Los días pasaban lentos pero seguros. Pensaban que se afirmaban más a la vida.
Los desconciertos, los altos, los bajos, las escaleras chinas y las rayuelas les parecían simplemente necesidades que animaban la existencia.
Una tarde sentada en una vereda pasaron frente a mí, divirtiéndose como adolescentes a la salida del colegio. Su mirada se clavo en mi ser. Me puse nerviosa y el color subió rápido y sin vergüenza a mi rostro. Ellos, los días, se burlaron. Yo recurrí a la famosa técnica de hacerse el tonto o la tonta.
No me funcionó.
Se acercaron a mí.
Me hablaron de prisa, me contaron sus tiempos, sus notas y sus armonías.
Yo sólo quería que se fueran, que no notaran que estaba descansando; que desaparecer fuera una opción.
Pero ellos llegaban sin pedir permiso, simplemente se sentaban junto a mí y me compartían una cerveza y un cigarrillo. En un principio me negaba, después asumí que mi suerte ya estaba echada.
Las charlas eran cada vez más intensas, más penetrantes. Me hacían recordar épocas de mi primera, segundo, tercera, cuarta y actual infancia que había borrado con o sin intención.

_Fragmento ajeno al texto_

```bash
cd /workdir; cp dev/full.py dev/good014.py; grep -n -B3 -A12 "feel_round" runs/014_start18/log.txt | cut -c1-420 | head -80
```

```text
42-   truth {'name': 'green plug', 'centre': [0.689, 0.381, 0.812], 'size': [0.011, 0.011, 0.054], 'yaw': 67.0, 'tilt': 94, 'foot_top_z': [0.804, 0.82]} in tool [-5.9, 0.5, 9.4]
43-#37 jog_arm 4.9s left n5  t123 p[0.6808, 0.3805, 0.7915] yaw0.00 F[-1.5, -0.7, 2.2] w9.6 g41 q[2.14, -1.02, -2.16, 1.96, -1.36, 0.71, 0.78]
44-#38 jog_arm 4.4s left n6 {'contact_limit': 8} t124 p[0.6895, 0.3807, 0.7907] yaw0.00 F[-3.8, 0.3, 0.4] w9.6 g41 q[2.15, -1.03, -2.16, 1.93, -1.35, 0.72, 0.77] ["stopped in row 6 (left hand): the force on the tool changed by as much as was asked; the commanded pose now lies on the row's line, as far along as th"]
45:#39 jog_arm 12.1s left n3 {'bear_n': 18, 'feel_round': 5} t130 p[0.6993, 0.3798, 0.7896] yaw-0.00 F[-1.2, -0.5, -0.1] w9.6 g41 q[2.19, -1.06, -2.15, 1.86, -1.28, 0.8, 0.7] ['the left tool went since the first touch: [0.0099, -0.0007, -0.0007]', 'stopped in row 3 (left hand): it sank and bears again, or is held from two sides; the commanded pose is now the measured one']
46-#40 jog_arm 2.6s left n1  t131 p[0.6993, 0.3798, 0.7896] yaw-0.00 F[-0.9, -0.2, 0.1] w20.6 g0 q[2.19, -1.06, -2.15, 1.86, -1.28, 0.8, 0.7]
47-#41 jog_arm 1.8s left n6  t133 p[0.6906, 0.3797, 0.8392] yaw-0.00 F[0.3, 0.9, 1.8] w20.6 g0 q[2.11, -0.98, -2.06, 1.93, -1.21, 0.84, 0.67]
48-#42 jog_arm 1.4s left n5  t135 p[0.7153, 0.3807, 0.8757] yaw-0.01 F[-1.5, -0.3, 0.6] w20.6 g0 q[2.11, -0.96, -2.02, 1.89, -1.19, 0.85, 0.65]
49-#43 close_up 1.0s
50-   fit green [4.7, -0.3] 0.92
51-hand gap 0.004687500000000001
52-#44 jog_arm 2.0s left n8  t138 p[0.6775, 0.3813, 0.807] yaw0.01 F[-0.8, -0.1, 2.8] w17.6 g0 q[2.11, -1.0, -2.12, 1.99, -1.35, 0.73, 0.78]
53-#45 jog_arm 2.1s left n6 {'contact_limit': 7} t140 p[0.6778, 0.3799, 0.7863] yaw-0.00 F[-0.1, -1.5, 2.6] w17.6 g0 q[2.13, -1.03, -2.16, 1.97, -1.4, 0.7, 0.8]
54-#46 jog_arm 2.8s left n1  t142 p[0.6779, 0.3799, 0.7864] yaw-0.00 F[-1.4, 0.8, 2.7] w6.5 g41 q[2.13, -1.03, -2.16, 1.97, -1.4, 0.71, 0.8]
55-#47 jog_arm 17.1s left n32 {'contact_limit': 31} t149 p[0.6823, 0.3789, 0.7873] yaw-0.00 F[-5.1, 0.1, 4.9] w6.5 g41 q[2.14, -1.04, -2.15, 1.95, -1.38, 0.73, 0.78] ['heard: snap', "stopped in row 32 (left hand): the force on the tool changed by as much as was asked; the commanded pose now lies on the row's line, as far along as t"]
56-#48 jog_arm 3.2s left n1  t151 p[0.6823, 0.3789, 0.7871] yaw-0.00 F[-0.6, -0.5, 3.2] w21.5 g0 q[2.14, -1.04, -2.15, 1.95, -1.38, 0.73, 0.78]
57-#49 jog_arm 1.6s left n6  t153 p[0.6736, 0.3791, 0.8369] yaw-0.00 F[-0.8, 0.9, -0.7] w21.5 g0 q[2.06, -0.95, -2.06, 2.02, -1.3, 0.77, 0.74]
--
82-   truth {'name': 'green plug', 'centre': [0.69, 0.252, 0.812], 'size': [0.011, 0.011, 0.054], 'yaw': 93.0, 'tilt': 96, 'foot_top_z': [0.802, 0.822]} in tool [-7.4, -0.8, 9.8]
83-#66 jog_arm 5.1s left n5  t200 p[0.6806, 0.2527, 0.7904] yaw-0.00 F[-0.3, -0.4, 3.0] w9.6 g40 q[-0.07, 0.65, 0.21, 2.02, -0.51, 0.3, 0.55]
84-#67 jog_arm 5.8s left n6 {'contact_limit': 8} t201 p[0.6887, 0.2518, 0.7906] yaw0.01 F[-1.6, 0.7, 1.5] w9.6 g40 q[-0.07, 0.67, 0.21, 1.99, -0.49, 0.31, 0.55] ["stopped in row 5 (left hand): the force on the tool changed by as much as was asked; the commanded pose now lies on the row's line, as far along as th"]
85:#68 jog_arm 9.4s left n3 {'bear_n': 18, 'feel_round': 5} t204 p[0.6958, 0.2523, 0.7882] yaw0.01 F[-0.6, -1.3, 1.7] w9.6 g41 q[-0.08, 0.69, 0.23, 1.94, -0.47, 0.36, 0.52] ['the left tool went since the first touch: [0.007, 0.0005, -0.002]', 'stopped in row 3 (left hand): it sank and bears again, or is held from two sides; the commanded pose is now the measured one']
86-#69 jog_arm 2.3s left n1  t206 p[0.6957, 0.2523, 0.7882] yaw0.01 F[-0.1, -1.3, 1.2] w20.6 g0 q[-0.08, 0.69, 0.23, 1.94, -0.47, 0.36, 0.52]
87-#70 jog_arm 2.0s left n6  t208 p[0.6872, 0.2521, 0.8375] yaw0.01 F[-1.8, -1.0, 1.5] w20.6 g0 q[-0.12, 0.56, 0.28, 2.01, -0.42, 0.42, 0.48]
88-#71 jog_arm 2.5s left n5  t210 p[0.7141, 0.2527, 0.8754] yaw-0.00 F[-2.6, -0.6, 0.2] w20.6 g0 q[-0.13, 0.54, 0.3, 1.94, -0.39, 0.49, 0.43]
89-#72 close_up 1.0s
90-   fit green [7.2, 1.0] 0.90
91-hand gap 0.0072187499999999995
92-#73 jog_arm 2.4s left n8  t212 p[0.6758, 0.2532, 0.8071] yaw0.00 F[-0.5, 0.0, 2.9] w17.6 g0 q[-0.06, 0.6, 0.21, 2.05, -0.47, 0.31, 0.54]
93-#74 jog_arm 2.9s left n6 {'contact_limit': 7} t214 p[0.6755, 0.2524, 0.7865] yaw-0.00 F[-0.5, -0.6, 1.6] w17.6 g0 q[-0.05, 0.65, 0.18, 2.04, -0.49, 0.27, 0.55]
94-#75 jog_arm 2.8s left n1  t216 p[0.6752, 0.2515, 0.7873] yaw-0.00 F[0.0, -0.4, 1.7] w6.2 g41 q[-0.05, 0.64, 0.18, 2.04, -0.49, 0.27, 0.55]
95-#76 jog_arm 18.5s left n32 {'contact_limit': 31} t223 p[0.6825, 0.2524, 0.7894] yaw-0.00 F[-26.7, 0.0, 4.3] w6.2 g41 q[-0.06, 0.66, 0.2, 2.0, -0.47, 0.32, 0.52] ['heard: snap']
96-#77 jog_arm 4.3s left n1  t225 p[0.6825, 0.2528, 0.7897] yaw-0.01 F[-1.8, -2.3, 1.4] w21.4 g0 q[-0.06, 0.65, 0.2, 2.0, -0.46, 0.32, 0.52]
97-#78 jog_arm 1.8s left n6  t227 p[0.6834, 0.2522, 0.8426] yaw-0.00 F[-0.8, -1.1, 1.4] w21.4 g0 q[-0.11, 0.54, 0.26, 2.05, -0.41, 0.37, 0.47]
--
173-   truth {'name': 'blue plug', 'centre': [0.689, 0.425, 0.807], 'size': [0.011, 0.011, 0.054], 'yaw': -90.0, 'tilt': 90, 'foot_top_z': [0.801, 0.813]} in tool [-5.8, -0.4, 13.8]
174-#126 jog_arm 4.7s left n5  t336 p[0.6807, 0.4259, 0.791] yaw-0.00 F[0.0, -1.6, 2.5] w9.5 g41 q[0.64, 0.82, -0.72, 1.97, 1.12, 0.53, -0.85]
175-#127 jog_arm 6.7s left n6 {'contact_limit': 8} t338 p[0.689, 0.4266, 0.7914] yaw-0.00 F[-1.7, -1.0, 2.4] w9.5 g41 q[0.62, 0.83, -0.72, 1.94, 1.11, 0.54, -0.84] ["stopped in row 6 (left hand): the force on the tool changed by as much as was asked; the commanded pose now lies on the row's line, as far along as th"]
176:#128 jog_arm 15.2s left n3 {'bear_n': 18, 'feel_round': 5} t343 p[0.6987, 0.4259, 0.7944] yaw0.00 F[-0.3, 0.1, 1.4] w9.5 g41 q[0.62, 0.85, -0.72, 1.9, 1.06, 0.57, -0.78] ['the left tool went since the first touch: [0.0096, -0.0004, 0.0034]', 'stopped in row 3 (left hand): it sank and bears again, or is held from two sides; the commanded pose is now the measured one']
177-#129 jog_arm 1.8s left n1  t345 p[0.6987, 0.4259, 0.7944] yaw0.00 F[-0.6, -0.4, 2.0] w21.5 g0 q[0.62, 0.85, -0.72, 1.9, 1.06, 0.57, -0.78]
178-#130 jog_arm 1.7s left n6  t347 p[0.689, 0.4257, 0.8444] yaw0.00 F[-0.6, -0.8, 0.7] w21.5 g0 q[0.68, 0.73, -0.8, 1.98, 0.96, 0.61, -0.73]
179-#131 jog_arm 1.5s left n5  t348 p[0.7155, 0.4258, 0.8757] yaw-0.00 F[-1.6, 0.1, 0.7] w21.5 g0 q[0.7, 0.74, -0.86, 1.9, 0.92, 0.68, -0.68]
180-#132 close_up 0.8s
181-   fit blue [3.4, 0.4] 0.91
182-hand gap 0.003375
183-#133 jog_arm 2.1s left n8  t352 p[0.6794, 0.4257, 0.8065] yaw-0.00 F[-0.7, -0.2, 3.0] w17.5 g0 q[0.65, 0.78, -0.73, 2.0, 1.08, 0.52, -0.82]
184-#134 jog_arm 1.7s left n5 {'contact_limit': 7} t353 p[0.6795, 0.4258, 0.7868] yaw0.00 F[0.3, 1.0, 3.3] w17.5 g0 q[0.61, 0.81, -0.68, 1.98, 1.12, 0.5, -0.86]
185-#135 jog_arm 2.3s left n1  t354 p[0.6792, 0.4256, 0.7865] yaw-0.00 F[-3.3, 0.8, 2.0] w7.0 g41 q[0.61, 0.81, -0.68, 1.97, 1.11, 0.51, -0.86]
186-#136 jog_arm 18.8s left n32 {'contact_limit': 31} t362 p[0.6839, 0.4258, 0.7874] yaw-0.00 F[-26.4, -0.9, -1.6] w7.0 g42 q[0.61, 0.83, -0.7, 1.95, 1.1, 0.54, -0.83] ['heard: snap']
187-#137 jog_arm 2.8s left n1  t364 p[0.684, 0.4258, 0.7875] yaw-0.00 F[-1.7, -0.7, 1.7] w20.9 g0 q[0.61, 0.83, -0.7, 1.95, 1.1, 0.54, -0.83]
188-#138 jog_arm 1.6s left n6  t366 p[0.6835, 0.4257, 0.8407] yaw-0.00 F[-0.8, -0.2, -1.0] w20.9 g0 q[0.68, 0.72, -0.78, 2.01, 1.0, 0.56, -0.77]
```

Me conocen mucho, pensaba, incluso quizás mejor que yo misma.
Hoy me vinieron a visitar de nuevo. Esta vez fue con una sonrisa diferente. Un gesto amable, un espacio luminoso, un segundo de respiro.
Que divertido fue verlas bailar un cha cha cha para mí; me lo dedicaron y después de la última nota me dijeron: ¡nos vemos por la noche!